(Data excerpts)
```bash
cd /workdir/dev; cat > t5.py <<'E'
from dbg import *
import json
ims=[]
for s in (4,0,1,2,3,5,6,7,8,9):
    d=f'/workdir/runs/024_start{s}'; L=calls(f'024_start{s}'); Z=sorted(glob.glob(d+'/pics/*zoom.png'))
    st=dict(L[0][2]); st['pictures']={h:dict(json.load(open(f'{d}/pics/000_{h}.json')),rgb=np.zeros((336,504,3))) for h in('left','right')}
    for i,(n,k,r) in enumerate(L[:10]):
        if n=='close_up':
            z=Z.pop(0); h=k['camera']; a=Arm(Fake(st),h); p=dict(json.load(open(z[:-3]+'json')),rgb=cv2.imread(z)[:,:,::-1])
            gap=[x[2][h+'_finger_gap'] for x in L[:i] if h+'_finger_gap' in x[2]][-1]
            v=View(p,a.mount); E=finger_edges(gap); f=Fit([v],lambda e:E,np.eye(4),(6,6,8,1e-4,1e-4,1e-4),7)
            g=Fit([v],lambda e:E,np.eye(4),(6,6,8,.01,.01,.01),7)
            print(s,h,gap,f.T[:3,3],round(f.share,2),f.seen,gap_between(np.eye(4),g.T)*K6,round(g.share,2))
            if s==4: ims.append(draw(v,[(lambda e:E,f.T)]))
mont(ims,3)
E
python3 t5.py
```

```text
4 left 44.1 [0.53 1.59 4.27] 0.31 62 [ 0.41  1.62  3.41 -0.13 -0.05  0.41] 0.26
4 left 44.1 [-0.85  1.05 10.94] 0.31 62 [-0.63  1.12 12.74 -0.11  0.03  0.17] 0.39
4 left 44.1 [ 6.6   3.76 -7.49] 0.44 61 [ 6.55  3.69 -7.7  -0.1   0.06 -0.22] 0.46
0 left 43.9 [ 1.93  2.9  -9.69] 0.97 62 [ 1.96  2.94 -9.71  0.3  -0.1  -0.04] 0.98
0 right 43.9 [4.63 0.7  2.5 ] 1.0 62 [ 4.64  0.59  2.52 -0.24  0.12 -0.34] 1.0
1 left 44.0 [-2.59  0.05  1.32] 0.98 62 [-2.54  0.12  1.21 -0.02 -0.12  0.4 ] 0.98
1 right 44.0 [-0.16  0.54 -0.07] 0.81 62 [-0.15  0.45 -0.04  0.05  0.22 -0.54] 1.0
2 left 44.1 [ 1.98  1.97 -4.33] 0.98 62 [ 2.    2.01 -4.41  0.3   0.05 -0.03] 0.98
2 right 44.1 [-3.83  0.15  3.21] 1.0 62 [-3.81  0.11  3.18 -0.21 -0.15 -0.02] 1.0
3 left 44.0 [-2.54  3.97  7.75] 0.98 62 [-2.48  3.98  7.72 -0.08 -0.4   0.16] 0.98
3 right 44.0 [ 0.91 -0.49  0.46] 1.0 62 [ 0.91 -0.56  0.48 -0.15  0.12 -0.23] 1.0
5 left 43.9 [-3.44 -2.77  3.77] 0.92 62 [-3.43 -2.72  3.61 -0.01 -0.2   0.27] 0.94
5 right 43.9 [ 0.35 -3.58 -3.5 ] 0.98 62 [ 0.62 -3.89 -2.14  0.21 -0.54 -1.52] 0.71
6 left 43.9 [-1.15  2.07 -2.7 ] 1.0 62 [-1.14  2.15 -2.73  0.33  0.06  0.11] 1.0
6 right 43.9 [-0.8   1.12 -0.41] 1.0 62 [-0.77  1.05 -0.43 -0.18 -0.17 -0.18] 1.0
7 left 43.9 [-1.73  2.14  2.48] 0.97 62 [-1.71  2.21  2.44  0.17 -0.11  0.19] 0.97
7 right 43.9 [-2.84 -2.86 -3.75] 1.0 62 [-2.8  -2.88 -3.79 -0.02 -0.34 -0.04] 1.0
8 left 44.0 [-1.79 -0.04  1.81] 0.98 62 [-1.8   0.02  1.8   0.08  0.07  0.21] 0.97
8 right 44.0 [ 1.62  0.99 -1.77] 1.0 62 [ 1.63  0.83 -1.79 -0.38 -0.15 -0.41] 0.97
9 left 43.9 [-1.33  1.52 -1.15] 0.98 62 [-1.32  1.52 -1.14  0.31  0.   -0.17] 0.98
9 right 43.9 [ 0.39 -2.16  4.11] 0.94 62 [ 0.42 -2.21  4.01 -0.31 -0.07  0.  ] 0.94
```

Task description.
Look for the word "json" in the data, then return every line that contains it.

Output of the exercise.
import json
    st=dict(L[0][2]); st['pictures']={h:dict(json.load(open(f'{d}/pics/000_{h}.json')),rgb=np.zeros((336,504,3))) for h in('left','right')}
            z=Z.pop(0); h=k['camera']; a=Arm(Fake(st),h); p=dict(json.load(open(z[:-3]+'json')),rgb=cv2.imread(z)[:,:,::-1])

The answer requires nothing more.